Advertisement

Hillsong founder Brian Houston accused of sex abuse cover-up

Brian Houston won't be paid costs after his acquittal on a charge of concealing his father's abuse.

Brian Houston won't be paid costs after his acquittal on a charge of concealing his father's abuse. Photo: AAP

Hillsong founder Brian Houston was not the only person who failed to report his father’s sexual abuse of a child to police, and was respecting the complainant’s wishes not to do so, his lawyer has told a court.

Mr Houston, 68, appeared in Sydney’s Downing Centre Local Court on Monday, having earlier pleaded not guilty to concealing a serious indictable offence of another person.

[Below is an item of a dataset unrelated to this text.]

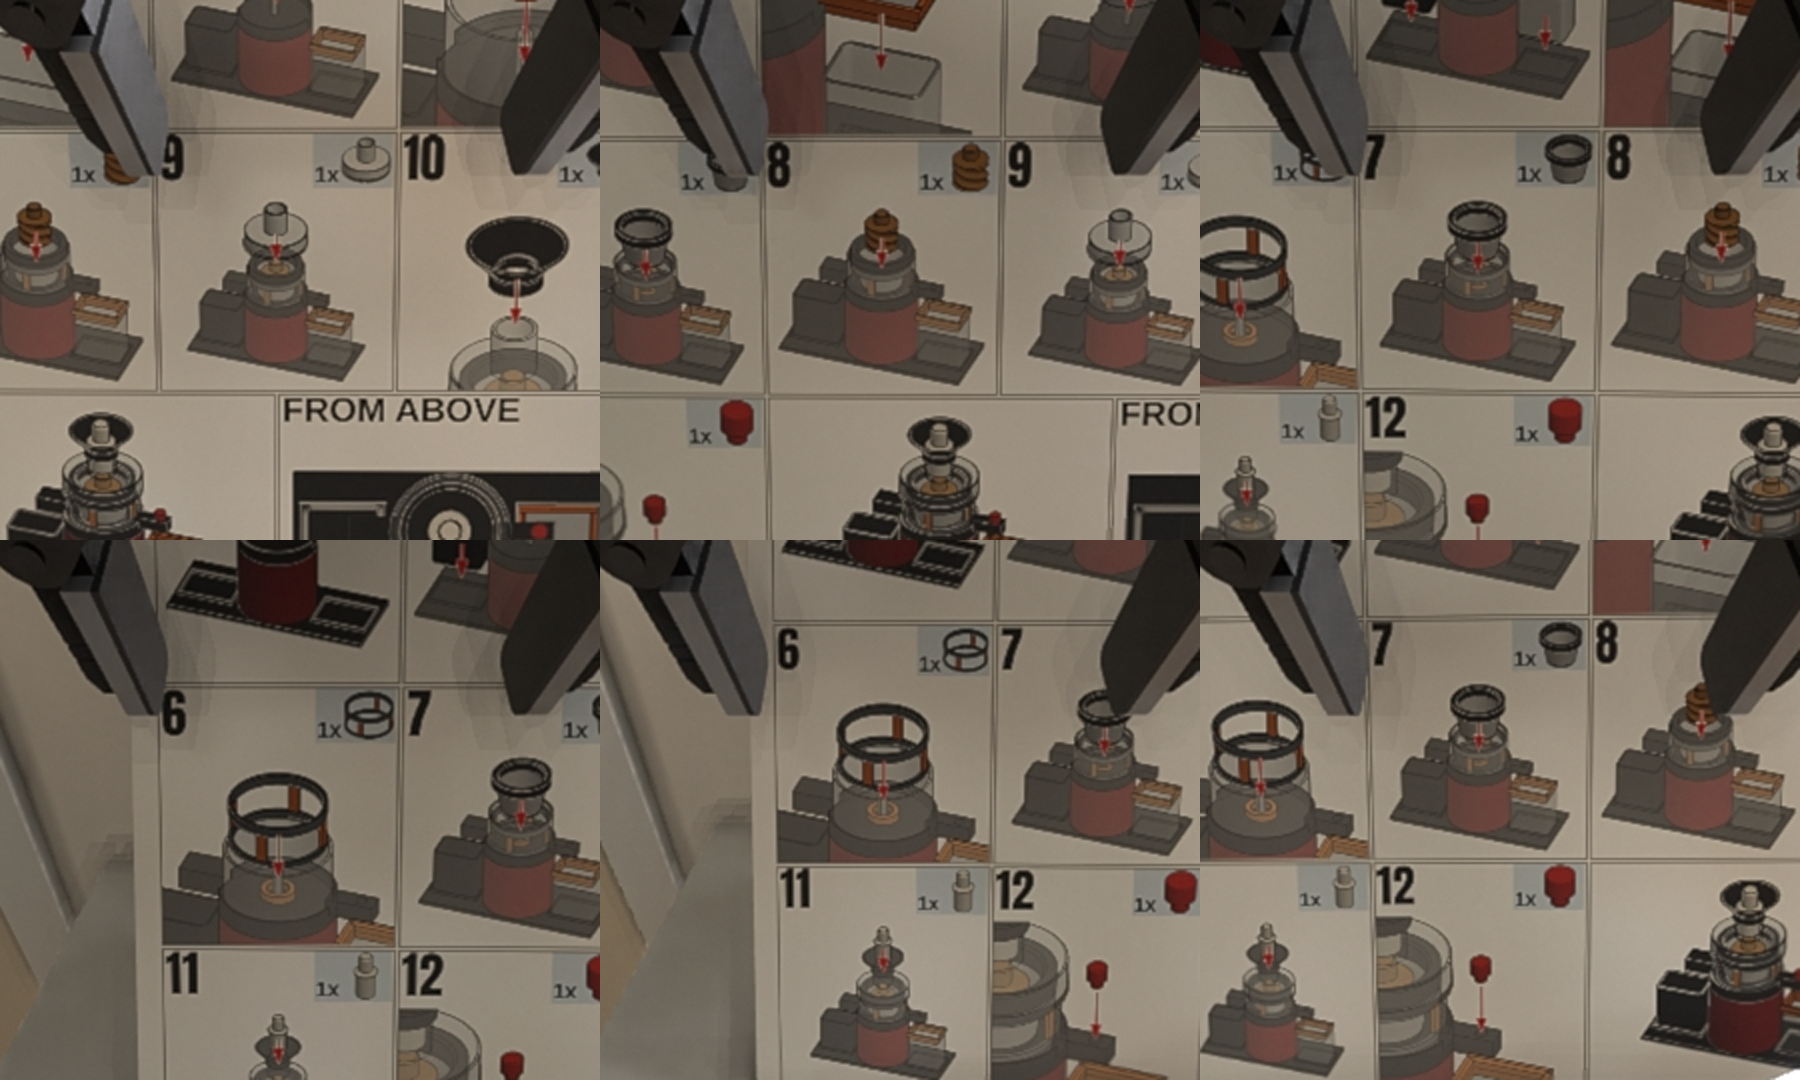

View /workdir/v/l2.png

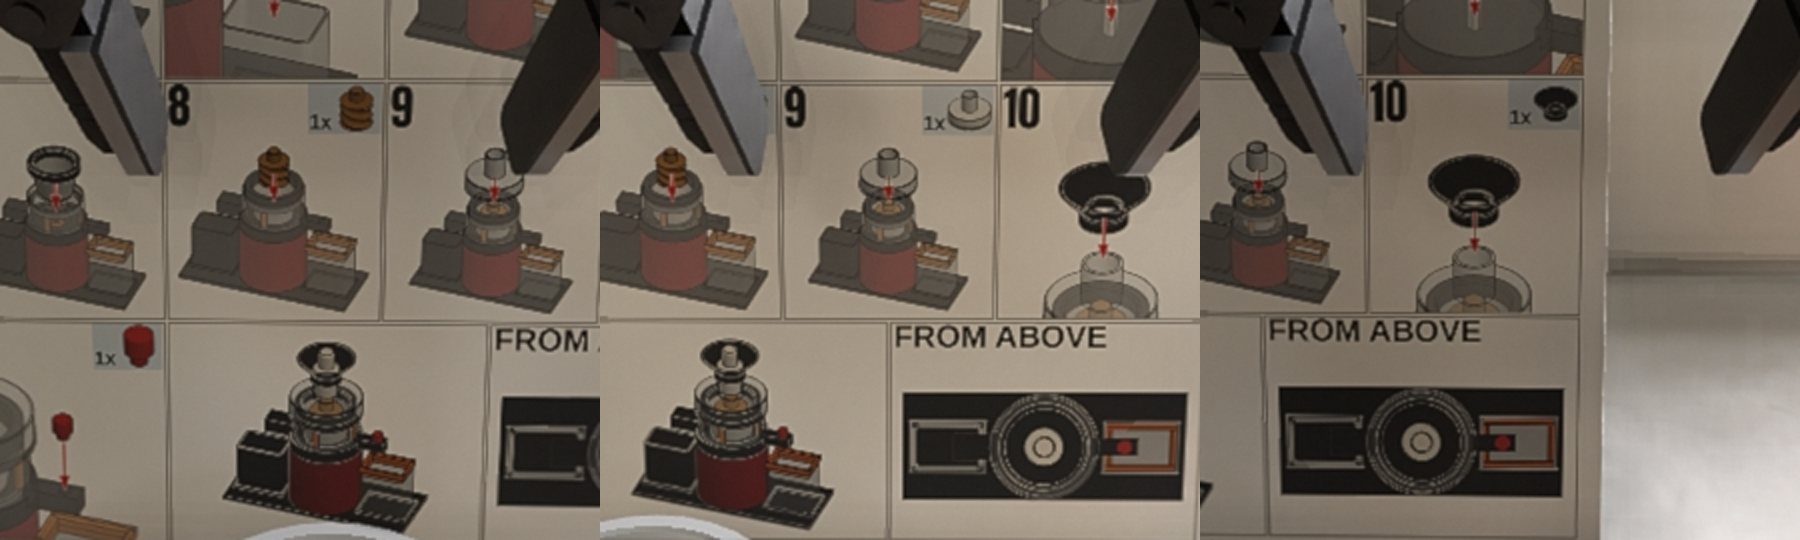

It is alleged he knew his father Frank Houston had abused a boy in January 1970, while a guest in the Coogee home of the boy’s family, and did not report it to police.

Mr Houston allegedly found out about it and confronted his father, who confessed, in late 1999, before he died in 2004.

Crown prosecutor Gareth Harrison told the court Mr Houston had spoken to media about discovering his father’s abuse in multiple interviews in the years following his death, including around the time of the royal commission into institutional responses to child sexual abuse, but had not reported it to police.

Mr Houston covered up the crime, knowing the identity of the person his father abused and that they were a child when it happened, Mr Harrison said.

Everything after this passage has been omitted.